Rimanere in lui – Gv 15,1-8
In quel tempo, disse Gesù ai suoi discepoli:
«Io sono la vite vera e il Padre mio è l’agricoltore. Ogni tralcio che in me non porta frutto, lo taglia, e ogni tralcio che porta frutto, lo pota perché porti più frutto. Voi siete già puri, a causa della parola che vi ho annunciato.
Rimanete in me e io in voi. Come il tralcio non può portare frutto da se stesso se non rimane nella vite, così neanche voi se non rimanete in me. Io sono la vite, voi i tralci. Chi rimane in me, e io in lui, porta molto frutto, perché senza di me non potete far nulla. Chi non rimane in me viene gettato via come il tralcio e secca; poi lo raccolgono, lo gettano nel fuoco e lo bruciano.
Se rimanete in me e le mie parole rimangono in voi, chiedete quello che volete e vi sarà fatto. In questo è glorificato il Padre mio: che portiate molto frutto e diventiate miei discepoli».

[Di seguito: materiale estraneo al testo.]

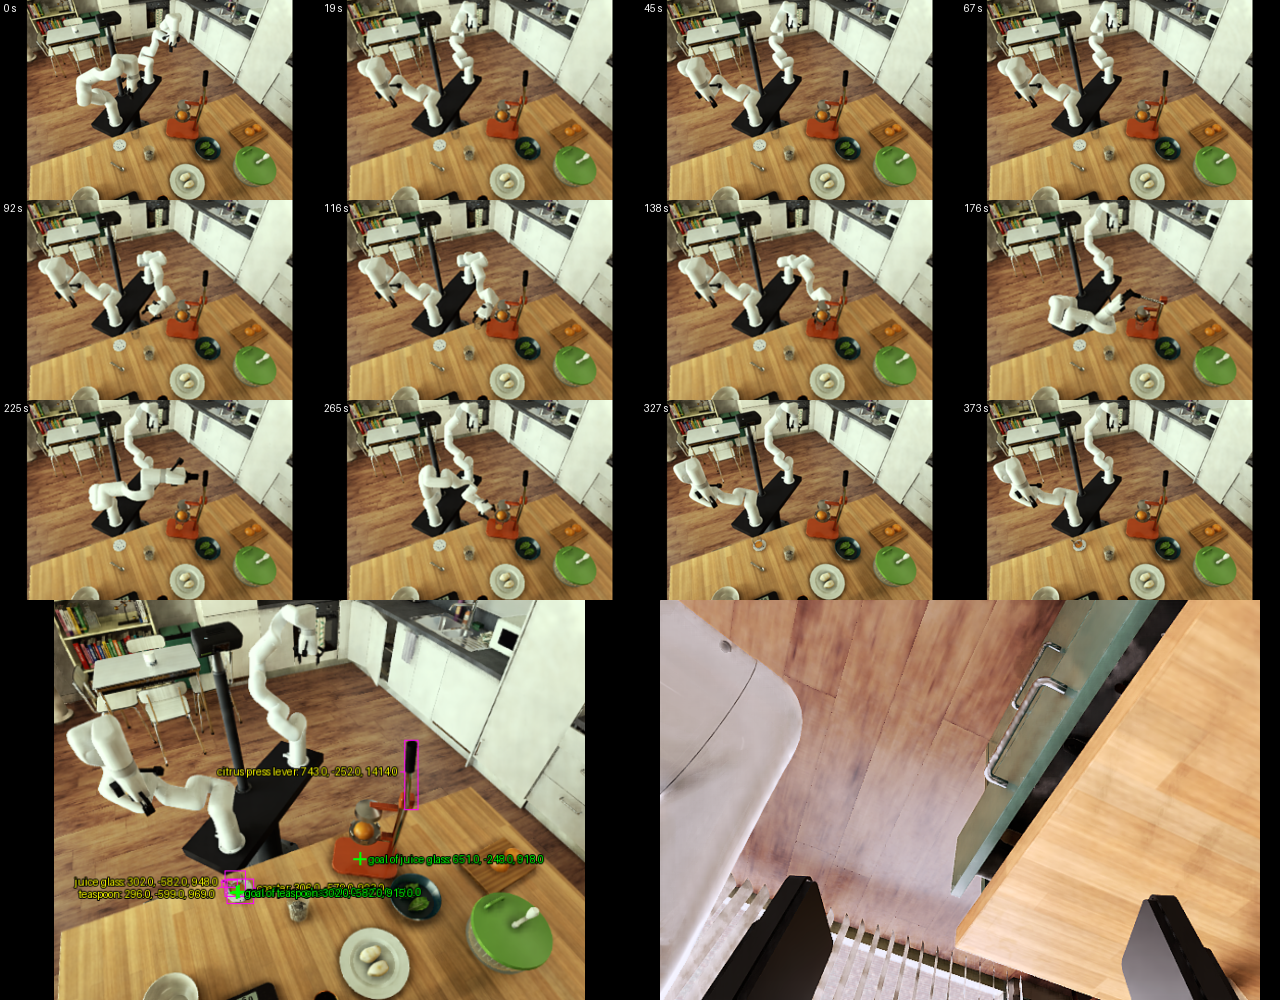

Con l’immagine della vigna siamo al centro del testamento di Gesù nel vangelo di Giovanni. È l’invito accorato a rimanere nel suo amore di fronte all’odio del mondo che si contrappone alla regola dell’amore che è principio di vita consegnata ai discepoli.

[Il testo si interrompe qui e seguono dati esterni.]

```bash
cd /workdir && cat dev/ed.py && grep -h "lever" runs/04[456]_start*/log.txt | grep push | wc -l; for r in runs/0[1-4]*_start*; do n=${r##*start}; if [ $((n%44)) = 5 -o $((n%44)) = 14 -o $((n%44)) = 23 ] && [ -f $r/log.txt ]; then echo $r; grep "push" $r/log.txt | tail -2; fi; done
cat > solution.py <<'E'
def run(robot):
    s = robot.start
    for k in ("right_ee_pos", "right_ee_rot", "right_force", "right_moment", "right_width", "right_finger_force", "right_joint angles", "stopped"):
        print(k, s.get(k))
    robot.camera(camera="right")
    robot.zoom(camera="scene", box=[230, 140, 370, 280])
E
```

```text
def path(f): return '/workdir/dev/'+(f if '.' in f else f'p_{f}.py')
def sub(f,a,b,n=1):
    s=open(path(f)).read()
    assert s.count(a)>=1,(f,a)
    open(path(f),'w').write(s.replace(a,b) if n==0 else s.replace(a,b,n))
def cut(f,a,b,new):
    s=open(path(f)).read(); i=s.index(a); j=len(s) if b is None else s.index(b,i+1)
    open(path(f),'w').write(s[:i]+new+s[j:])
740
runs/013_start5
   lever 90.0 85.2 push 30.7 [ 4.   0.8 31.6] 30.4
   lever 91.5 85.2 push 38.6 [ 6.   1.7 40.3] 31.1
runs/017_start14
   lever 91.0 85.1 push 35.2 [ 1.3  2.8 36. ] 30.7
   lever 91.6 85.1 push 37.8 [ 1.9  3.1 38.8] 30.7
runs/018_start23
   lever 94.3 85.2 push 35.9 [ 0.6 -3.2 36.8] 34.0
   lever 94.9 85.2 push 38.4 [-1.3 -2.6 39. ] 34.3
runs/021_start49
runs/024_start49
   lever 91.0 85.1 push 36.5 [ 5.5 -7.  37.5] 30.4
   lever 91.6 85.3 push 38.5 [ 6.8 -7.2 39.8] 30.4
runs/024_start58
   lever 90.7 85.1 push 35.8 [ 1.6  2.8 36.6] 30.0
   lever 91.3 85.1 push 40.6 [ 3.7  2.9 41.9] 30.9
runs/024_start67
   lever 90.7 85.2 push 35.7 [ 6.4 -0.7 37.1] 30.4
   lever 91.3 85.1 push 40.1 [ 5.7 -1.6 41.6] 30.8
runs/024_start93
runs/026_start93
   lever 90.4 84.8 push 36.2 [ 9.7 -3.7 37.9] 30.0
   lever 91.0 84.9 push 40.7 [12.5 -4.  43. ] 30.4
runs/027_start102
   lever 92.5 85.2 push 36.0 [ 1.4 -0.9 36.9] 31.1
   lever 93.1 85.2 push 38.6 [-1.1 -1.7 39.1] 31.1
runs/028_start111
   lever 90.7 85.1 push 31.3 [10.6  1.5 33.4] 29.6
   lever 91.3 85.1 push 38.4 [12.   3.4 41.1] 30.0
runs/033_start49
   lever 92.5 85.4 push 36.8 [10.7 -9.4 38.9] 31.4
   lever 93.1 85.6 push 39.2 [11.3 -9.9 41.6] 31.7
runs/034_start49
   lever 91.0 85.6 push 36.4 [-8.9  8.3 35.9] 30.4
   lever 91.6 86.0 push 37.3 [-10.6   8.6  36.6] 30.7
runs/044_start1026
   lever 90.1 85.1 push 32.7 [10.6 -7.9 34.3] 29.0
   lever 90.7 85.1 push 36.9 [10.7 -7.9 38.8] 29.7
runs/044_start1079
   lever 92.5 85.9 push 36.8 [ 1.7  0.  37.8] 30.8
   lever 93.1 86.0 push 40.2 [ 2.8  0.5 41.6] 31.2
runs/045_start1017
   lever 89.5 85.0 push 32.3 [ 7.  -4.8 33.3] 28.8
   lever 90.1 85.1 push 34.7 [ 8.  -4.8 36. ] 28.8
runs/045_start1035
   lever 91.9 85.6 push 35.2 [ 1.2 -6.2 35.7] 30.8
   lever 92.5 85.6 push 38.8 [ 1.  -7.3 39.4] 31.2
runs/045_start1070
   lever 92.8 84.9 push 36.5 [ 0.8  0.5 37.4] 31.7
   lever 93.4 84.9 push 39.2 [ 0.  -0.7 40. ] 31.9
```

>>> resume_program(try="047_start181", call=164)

La vite, come il pane e la luce, come la porta e il pastore, come la via è presa da Gesù per dire ci egli è, la vera vite che rimane fedele e non delude il Vignaiolo, il Padre suo. Da quel tronco fiorirà il nuovo popolo di Dio.
Rimanere in lui, nonostante le prove e i fallimenti è il testamento di Gesù. «Rimanete in me e io in voi», forma di una inabitazione che è dono divino, la quale invita ad essere fruttuosi, come è stato Gesù.
Rendere gloria a Dio è il frutto maturo e bello di un discernimento che riconosce, nell’amore vicendevole dei discepoli di Gesù, un agire umano che ha in Dio il suo principio e il suo fine.
Essere tralcio legato alla vite (Gesù) è il senso dell’essere chiesa, un inno di lode e di amore che unisce la terra al cielo nel cuore degli uomini e delle donne nel segno della Pasqua di Cristo.